Подошла официантка. Он заказал себе еще пива, а я себе – еще воды. Ее приход отвлек нас от того, о чем мы говорили, и когда повисло невыносимое молчание, Люк спросил, почти застенчиво:
– Ты теперь только воду пьешь?
– Да.
– Ты изменилась, – улыбнулся он.
– Да, я изменилась, – серьезно ответила я. И тогда мы посмотрели друг на друга, по-настоящему посмотрели.
Какая-то завеса упала, и я наконец увидела его, прежнего Люка, моего Люка, впервые за этот вечер. Мы смотрели друг на друга очень долго. И я почти забыла, что мы сидим здесь сейчас, а не тогда, два года назад.
– Ну, – он кашлянул, и это удивительное настроение сразу пропало. – Спасибо за твои извинения.
Мне удалось улыбнуться. Но как-то слабо и неуверенно.
– Знаешь, – сказал он, снова разрушая возникшую было между нами преграду, – я думал, ты хочешь со мной встретиться, чтобы выдать мне по полной программе за то, что я тогда сказал в твоем реабилитационном центре.
– О, нет! – выдохнула я. Я была удивлена, что он так подумал, но и испытала огромное облегчение от того, что мы, наконец, выяснили, зачем пришли сюда. Честно говоря, дефицит, баланс, платежи и прочие экономические вопросы – это не мой конек. – Ты все правильно тогда сказал. Если бы ты этого не сделал, я, может быть, до сих пор упиралась бы и все отрицала.
– Я был уверен, что ты теперь меня ненавидишь, – сказал он.
– Конечно, нет! – убеждала я. То есть, честно говоря, я и сама теперь толком не знала: неужели я его когда-нибудь ненавидела?
– Правда? – с надеждой спросил он.
– Правда, – заверила его я. Это было даже забавно: Люк волнуется о том, ненавижу ли я его.
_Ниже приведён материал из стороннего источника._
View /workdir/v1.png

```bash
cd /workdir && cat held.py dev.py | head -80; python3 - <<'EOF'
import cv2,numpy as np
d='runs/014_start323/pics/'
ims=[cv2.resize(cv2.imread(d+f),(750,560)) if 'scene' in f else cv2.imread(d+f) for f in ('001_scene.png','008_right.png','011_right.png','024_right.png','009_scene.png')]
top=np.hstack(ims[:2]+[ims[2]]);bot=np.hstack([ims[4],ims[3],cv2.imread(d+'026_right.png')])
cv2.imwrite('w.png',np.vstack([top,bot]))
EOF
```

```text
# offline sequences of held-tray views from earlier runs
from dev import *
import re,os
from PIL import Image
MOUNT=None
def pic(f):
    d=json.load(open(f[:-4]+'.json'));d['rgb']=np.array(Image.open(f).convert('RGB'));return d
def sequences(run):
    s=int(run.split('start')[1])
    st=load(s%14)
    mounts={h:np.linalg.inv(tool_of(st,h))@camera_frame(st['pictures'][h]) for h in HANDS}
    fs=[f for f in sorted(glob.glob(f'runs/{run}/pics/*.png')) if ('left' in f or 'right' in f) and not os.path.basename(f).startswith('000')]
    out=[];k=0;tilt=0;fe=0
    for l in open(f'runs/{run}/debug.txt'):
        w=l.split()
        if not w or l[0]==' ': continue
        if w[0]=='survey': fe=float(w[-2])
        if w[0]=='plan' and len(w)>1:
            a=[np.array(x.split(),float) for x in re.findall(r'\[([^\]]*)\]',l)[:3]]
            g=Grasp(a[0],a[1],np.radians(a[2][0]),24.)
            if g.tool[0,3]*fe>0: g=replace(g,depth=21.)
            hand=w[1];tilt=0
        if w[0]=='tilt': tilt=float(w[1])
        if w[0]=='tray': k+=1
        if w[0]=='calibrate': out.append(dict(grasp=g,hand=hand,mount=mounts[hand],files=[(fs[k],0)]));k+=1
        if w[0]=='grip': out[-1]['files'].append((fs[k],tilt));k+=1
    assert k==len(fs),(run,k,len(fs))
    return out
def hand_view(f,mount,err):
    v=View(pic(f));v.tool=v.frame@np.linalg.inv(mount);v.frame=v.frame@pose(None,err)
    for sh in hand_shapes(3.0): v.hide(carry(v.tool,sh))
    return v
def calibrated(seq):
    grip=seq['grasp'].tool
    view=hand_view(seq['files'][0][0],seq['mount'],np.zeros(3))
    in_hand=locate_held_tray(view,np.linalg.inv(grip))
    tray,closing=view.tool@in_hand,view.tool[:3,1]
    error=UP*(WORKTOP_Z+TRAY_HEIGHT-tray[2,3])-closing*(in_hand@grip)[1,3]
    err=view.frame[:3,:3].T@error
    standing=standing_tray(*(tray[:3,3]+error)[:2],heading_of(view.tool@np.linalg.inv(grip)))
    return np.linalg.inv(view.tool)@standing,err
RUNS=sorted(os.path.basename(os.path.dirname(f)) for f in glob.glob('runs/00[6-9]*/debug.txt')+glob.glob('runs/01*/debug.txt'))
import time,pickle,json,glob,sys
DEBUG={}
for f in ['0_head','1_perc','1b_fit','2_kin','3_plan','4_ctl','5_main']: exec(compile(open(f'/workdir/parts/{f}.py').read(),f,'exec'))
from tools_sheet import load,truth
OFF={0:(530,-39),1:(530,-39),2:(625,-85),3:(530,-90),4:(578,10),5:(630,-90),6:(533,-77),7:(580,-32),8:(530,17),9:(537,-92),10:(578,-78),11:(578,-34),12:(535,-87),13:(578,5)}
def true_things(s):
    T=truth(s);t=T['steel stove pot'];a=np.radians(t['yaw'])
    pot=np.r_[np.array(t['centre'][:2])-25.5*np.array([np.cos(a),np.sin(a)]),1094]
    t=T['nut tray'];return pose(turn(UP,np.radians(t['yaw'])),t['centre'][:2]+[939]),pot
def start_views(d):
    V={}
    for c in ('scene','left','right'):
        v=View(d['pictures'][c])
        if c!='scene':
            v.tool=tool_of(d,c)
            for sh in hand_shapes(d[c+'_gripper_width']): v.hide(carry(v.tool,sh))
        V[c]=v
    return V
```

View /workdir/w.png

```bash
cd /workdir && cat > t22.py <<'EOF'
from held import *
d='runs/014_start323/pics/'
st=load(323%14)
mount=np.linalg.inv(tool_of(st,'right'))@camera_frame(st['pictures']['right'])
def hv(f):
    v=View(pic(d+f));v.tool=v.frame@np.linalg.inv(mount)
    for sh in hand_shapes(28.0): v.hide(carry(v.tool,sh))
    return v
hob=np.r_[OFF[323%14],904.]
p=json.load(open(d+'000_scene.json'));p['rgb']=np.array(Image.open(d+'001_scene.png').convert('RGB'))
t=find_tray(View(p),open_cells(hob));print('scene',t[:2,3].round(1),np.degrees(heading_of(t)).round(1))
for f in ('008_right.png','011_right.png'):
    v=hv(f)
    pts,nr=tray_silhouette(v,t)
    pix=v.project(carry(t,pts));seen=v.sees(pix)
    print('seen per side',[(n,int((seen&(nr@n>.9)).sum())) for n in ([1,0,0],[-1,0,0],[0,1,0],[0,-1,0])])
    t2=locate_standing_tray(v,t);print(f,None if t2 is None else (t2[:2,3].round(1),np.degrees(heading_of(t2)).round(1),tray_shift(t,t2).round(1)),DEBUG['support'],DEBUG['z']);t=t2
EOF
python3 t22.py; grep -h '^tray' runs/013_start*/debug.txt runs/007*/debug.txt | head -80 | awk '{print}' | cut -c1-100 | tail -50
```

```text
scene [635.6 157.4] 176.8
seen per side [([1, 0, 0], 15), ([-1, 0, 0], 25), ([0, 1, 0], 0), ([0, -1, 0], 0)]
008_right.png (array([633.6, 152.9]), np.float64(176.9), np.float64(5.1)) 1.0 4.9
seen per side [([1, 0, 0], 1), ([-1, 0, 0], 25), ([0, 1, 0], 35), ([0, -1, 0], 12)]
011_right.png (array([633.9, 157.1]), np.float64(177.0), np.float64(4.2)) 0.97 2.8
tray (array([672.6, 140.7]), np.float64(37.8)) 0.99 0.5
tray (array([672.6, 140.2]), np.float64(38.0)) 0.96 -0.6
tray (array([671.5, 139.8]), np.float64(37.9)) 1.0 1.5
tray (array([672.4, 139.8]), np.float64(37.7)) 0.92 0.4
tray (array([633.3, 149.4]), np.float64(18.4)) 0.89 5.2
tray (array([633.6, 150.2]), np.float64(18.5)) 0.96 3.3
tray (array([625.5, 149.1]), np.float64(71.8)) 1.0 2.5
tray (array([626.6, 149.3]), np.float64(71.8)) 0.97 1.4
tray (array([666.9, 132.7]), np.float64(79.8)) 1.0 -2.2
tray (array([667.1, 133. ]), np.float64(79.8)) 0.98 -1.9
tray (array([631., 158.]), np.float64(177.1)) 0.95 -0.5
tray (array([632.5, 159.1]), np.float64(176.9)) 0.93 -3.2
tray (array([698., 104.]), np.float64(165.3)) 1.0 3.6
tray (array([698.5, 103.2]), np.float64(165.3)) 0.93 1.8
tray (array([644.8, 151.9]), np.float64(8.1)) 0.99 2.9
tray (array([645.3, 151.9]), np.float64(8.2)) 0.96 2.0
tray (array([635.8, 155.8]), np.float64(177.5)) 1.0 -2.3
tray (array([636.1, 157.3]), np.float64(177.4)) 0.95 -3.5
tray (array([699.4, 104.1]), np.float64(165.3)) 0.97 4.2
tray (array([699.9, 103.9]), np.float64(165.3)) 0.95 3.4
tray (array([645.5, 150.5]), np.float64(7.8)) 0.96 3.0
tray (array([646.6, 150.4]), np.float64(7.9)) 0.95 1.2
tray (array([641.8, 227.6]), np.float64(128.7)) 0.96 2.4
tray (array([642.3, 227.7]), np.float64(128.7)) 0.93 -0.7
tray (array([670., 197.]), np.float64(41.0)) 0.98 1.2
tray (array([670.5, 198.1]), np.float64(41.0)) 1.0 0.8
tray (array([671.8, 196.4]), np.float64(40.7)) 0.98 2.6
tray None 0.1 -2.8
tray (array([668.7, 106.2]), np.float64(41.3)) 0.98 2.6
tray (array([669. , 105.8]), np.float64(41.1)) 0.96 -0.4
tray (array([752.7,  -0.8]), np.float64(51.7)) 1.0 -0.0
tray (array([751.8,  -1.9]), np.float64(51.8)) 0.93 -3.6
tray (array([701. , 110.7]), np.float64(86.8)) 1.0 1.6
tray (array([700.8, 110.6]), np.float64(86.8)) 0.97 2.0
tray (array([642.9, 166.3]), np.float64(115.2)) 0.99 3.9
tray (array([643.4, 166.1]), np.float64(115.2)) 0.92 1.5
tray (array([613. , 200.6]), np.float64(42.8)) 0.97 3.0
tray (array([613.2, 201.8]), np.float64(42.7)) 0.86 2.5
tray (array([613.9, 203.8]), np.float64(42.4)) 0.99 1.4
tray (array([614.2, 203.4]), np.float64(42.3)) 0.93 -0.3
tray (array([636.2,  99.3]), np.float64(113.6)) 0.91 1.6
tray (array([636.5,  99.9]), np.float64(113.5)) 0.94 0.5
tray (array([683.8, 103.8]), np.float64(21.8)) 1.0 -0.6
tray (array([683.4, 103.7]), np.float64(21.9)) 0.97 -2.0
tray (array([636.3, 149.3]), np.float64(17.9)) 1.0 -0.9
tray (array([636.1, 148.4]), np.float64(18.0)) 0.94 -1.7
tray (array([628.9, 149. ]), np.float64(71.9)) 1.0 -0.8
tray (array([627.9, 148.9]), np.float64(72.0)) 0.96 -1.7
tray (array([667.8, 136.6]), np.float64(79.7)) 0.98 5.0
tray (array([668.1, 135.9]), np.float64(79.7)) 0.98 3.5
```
– Если тебе от этого будет легче, то, честно говоря, я чуть не рехнулся тогда. Ну, когда все это сказал, – он вздохнул и выпалил скороговоркой, – и когда отвечал на эти чертовы вопросы, которые они мне прислали.
– Ты вынужден был это сделать, – утешала я его. – Это было для моего блага.
– Господи, как я себя ненавидел за это! – сказал он.
– Тебе не за что было себя ненавидеть, – успокоила его я.
– И, тем не менее, я себя ненавидел, – пожаловался он.
– Не стоило. Я, в самом деле, была просто ужасна.
– Да ничего не ужасна! – сказал он.
– Еще как ужасна!
– Нет.
– Да.
– Ну, разве что иногда, – наконец согласился он.
– Еще как ужасна! – улыбнулась я, стараясь скрыть за улыбкой свое легкое недовольство тем, что он так быстро согласился со мной. – И это было так благородно с твоей стороны – подвергнуть себя такому испытанию, ведь ты даже не был женат на мне, и никаких серьезных отношений у тебя со мной не было, и ты даже не любил меня…
– Но я любил тебя! – раздраженно перебил он меня.
– Да нет, не любил, – напомнила я ему.
– Любил.
– Люк, – примирительно заметила я, – не подумай, что я это в упрек, но ведь ты сам сказал тогда, в Клойстерсе, что никогда не любил меня. У меня есть свидетели, – горько усмехнулась я.
– О боже, я так сказал? – он потер лоб таким знакомым мне жестом. – Да, конечно, я так сказал.
Он бросил на меня взволнованный взгляд:
– Мне не следовало этого говорить, но пойми, я был очень зол на тебя тогда, Рейчел! За то, как ты со мной обращалась, и за то, что ты делала с собой.
Я сглотнула. Мне все еще больно было слышать от него такое. И все-таки, приятно узнать, что когда-то он меня любил.